The colour of the spectrum of the light has long been understood to have no effect at all within reason. Plant gro lights are a marketing myth which has people buying lights at silly prices. Any light within the 3000-10000K range is good for the human eye but outside of this spectrum is just as viable for the plants but will not look to good to us. Even Tom Barr has stated this!!! and there are not many people with more research / knowledge / respect within this hobby than him.

T5 lights run on electronic ballasts and not magnetic and therefore they diminish very little over a year. Mine is a year and a half old and there are no noticeable difference to the eye or from plant growth / appearance. I also run a T8 off an electronic ballast which is 2 years old and again no noticeable difference to eye / plants. Magnetic ballasts flicker start lights and the tubes don't last as long. The 'year' replacement is still doubtful but there is no question tubes on magenetic ballasts don't last as long.

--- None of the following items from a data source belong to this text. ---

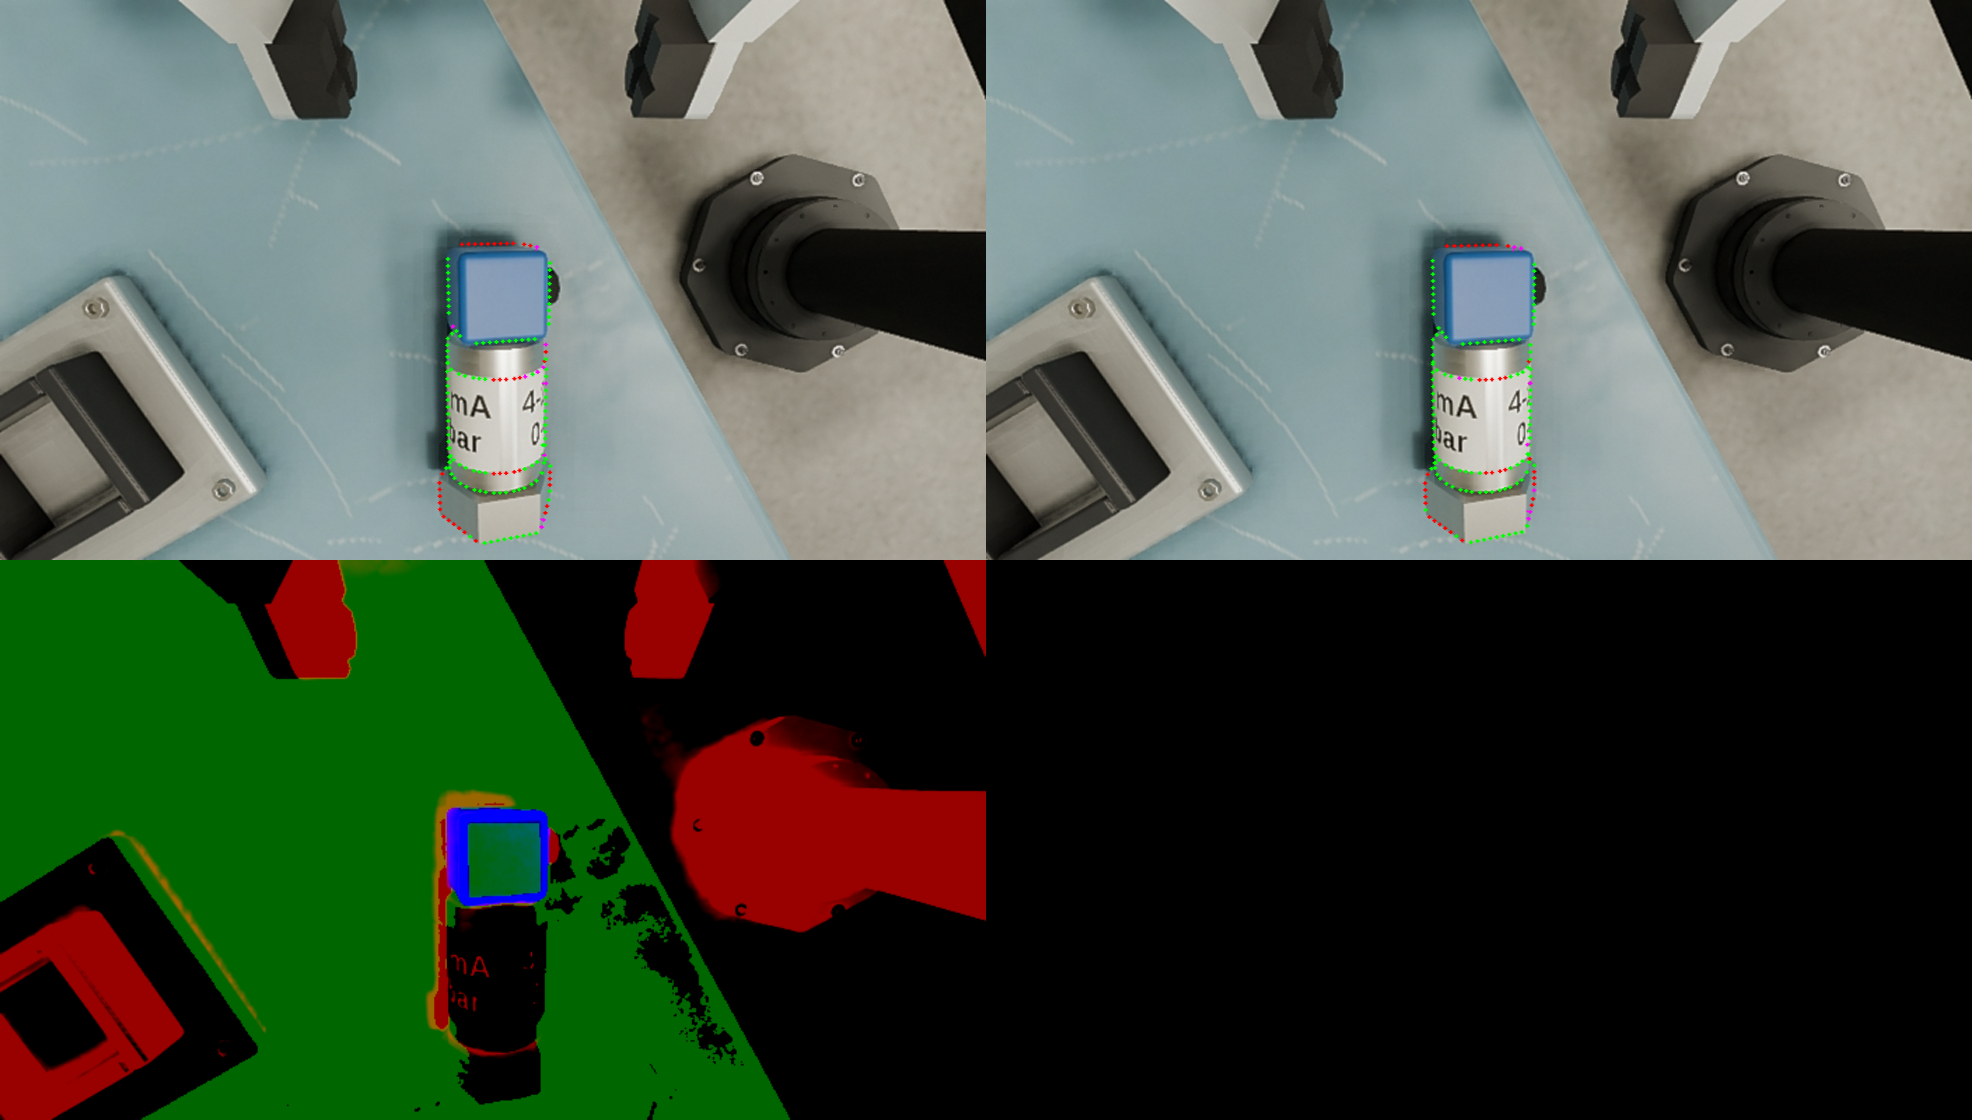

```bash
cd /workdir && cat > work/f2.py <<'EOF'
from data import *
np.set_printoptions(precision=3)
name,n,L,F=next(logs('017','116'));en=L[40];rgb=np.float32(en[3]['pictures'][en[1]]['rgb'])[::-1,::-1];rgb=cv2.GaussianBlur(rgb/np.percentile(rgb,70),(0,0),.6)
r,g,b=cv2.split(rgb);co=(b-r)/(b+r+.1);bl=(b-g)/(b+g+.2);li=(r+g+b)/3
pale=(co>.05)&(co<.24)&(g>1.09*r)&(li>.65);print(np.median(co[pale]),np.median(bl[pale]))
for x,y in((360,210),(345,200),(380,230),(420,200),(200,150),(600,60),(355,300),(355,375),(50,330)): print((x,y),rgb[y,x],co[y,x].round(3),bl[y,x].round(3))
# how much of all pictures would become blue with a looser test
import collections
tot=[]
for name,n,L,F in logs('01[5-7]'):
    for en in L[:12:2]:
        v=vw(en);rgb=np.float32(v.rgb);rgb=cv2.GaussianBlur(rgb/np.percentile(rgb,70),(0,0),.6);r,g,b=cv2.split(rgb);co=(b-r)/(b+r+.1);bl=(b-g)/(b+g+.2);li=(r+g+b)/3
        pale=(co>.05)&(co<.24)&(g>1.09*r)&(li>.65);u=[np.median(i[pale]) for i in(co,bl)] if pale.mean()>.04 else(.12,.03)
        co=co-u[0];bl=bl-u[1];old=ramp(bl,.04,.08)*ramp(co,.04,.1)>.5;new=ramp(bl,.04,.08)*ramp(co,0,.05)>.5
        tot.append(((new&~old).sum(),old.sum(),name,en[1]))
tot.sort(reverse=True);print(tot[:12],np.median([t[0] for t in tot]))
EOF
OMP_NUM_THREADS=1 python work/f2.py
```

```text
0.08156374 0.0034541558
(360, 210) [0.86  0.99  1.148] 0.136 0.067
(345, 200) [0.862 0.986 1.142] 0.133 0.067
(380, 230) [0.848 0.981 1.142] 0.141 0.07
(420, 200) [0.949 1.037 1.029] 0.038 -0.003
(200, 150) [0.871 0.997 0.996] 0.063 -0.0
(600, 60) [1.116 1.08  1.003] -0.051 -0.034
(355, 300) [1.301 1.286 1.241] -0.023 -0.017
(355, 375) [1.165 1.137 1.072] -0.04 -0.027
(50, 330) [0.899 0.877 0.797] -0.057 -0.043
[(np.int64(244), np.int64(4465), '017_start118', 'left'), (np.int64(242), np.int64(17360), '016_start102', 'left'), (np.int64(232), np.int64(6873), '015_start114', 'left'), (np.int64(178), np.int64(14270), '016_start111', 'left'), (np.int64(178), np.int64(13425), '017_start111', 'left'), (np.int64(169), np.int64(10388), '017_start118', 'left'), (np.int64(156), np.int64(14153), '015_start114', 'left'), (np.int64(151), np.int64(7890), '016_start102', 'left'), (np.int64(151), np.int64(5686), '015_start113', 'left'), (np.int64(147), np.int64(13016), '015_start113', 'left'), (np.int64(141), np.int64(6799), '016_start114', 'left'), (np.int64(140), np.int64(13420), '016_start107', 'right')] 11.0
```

I would increase your lighting times to 12 hours per day
This will just help the algae. 6 hours is plenty enough light at the quantity you have even if you were on pressurised. You could go longer with pressurised but you don't have it.

The pinholes in the leaves could be caused by fish or snails eating the plants. Deficiencies in potassium and phosphorus are uncommon in tanks with fish in, and you are adding fertilisers, which should be keeping the levels up.

This is incorrect. The light on this tank will need a lot of ferts and therefore they could easily run defficient. The waste/food will never supply enough unless the light was very very low. The defficiencies mentioned are more likely that the plant is unable to take up the phosphate/potassium due to the lack of C!!

Algae often grow from excess nutrients and too much light.

In a roundabout way this is true but the vital explantive is left out and the way it is phrased makes it sound like the old disproved theories.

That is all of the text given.